Mortgage processor under fire after putting borrowers’ data at risk

A former employee claims the processor she worked for fired her because it feared she would tell one of its clients, JPMorgan, that employees share passwords that put borrower’s information at risk.

An Ohio appeals court has granted a former employee of Lender Processing Services Inc. (LPS) another chance at challenging her firing. Carrie Rebello claims that LPS dismissed her because it feared she would tell one of its clients, JPMorgan, employees share passwords that allow coworkers to access confidential information about JPMorgan borrowers who faced foreclosures.

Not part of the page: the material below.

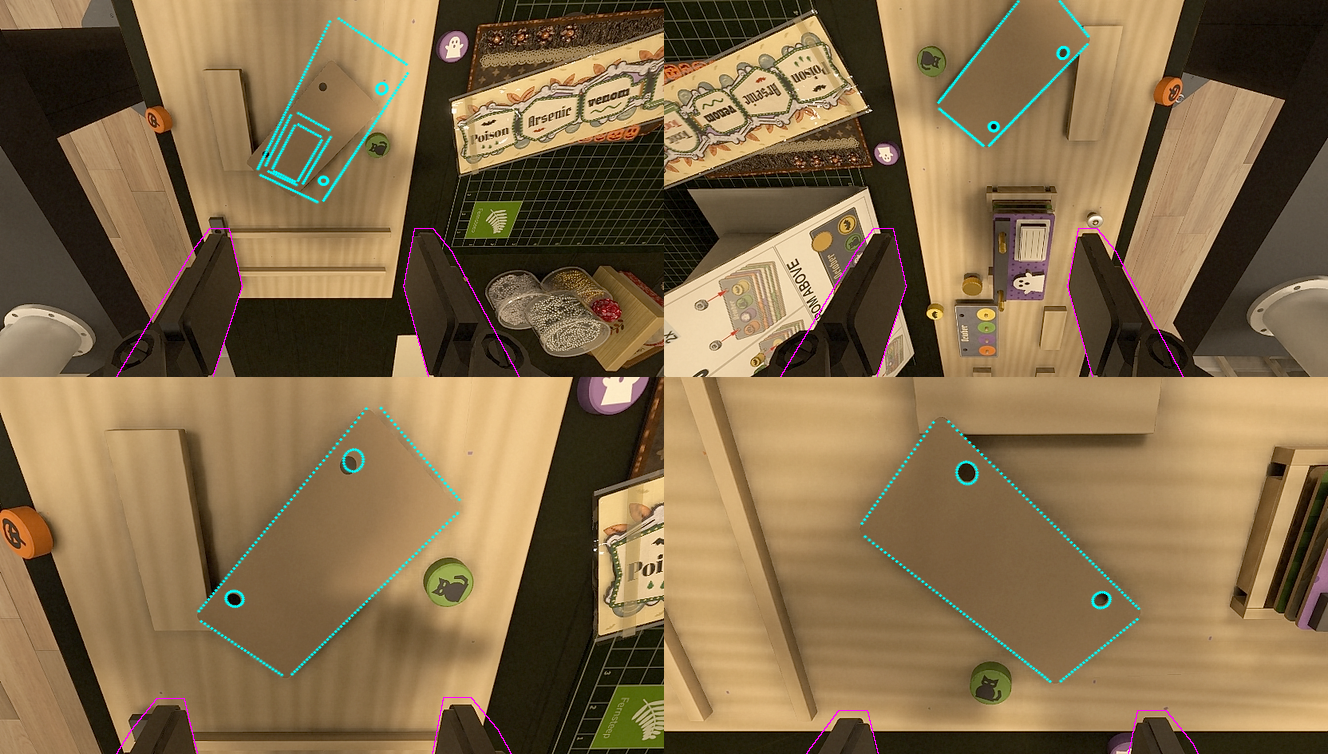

According to Cleveland.com, Rebello discovered the password sharing in 2010 and expressed concern shortly after LPS hired her to oversee a department that handled troubled JPMorgan mortgages and in 2012, she forbade her employees to share passwords and threatened to tell JPMorgan. Rebello said LPS fired her after that

However, LPS has a different story. The mortgage processor said Rebello swore within earshot of coworkers during personal phone calls and was tardy to work.

LPS and JPMorgan both have polices that prohibit employees from sharing their JPMorgan-assigned passwords. JPMorgan kept private data about troubled borrowers in a system that vendors' employees could access only if they had both a JPMorgan-issued token and an individually assigned password. Employees had to undergo background checks by both companies to receive a password, according to the media outlet.

In 2014, Rebello pleaded her case in Cuyahoga County Common Pleas Court. The judge ruled in favor of LPS, citing that no protections exist for employees who object to Gramm-Leach-Bliley Act violations. The Act requires financial companies and vendors to protect the security and confidentiality of private customer data.